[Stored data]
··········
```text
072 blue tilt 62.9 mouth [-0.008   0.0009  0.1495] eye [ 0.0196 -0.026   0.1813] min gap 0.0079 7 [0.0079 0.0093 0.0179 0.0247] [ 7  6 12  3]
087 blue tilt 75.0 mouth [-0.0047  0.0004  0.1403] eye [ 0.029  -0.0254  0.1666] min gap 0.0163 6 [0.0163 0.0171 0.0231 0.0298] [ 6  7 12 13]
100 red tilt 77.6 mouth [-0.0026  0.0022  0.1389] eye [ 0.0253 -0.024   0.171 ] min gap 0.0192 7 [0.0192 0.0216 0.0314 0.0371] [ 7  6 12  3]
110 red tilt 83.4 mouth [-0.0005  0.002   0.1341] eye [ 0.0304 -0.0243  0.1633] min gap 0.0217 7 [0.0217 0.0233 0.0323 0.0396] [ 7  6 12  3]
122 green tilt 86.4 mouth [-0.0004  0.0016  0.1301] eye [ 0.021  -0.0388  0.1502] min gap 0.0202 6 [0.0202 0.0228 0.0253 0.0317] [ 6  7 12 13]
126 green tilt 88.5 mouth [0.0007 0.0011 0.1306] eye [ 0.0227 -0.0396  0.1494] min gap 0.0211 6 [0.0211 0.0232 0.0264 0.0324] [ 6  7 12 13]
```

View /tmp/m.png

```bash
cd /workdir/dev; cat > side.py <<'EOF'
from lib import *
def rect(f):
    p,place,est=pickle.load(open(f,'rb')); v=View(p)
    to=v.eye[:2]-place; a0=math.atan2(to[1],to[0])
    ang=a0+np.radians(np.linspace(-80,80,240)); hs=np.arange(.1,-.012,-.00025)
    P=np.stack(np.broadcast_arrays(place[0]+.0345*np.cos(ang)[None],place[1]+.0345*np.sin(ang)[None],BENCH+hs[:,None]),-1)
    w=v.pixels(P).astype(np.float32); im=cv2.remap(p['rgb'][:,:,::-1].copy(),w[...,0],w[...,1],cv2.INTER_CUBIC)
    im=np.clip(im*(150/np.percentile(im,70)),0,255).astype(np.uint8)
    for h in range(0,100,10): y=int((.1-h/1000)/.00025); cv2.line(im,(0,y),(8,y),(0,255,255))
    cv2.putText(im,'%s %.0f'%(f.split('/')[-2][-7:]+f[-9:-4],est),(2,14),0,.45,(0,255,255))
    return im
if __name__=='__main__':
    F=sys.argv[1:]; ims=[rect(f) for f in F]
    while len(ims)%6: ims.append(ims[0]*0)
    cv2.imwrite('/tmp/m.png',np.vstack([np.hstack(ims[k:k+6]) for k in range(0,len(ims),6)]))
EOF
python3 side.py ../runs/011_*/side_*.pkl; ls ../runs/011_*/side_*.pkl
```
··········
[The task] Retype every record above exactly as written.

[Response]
```text
072 blue tilt 62.9 mouth [-0.008   0.0009  0.1495] eye [ 0.0196 -0.026   0.1813] min gap 0.0079 7 [0.0079 0.0093 0.0179 0.0247] [ 7  6 12  3]
087 blue tilt 75.0 mouth [-0.0047  0.0004  0.1403] eye [ 0.029  -0.0254  0.1666] min gap 0.0163 6 [0.0163 0.0171 0.0231 0.0298] [ 6  7 12 13]
100 red tilt 77.6 mouth [-0.0026  0.0022  0.1389] eye [ 0.0253 -0.024   0.171 ] min gap 0.0192 7 [0.0192 0.0216 0.0314 0.0371] [ 7  6 12  3]
110 red tilt 83.4 mouth [-0.0005  0.002   0.1341] eye [ 0.0304 -0.0243  0.1633] min gap 0.0217 7 [0.0217 0.0233 0.0323 0.0396] [ 7  6 12  3]
122 green tilt 86.4 mouth [-0.0004  0.0016  0.1301] eye [ 0.021  -0.0388  0.1502] min gap 0.0202 6 [0.0202 0.0228 0.0253 0.0317] [ 6  7 12 13]
126 green tilt 88.5 mouth [0.0007 0.0011 0.1306] eye [ 0.0227 -0.0396  0.1494] min gap 0.0211 6 [0.0211 0.0232 0.0264 0.0324] [ 6  7 12 13]
```

View /tmp/m.png

```bash
cd /workdir/dev; cat > side.py <<'EOF'
from lib import *
def rect(f):
    p,place,est=pickle.load(open(f,'rb')); v=View(p)
    to=v.eye[:2]-place; a0=math.atan2(to[1],to[0])
    ang=a0+np.radians(np.linspace(-80,80,240)); hs=np.arange(.1,-.012,-.00025)
    P=np.stack(np.broadcast_arrays(place[0]+.0345*np.cos(ang)[None],place[1]+.0345*np.sin(ang)[None],BENCH+hs[:,None]),-1)
    w=v.pixels(P).astype(np.float32); im=cv2.remap(p['rgb'][:,:,::-1].copy(),w[...,0],w[...,1],cv2.INTER_CUBIC)
    im=np.clip(im*(150/np.percentile(im,70)),0,255).astype(np.uint8)
    for h in range(0,100,10): y=int((.1-h/1000)/.00025); cv2.line(im,(0,y),(8,y),(0,255,255))
    cv2.putText(im,'%s %.0f'%(f.split('/')[-2][-7:]+f[-9:-4],est),(2,14),0,.45,(0,255,255))
    return im
if __name__=='__main__':
    F=sys.argv[1:]; ims=[rect(f) for f in F]
    while len(ims)%6: ims.append(ims[0]*0)
    cv2.imwrite('/tmp/m.png',np.vstack([np.hstack(ims[k:k+6]) for k in range(0,len(ims),6)]))
EOF
python3 side.py ../runs/011_*/side_*.pkl; ls ../runs/011_*/side_*.pkl
```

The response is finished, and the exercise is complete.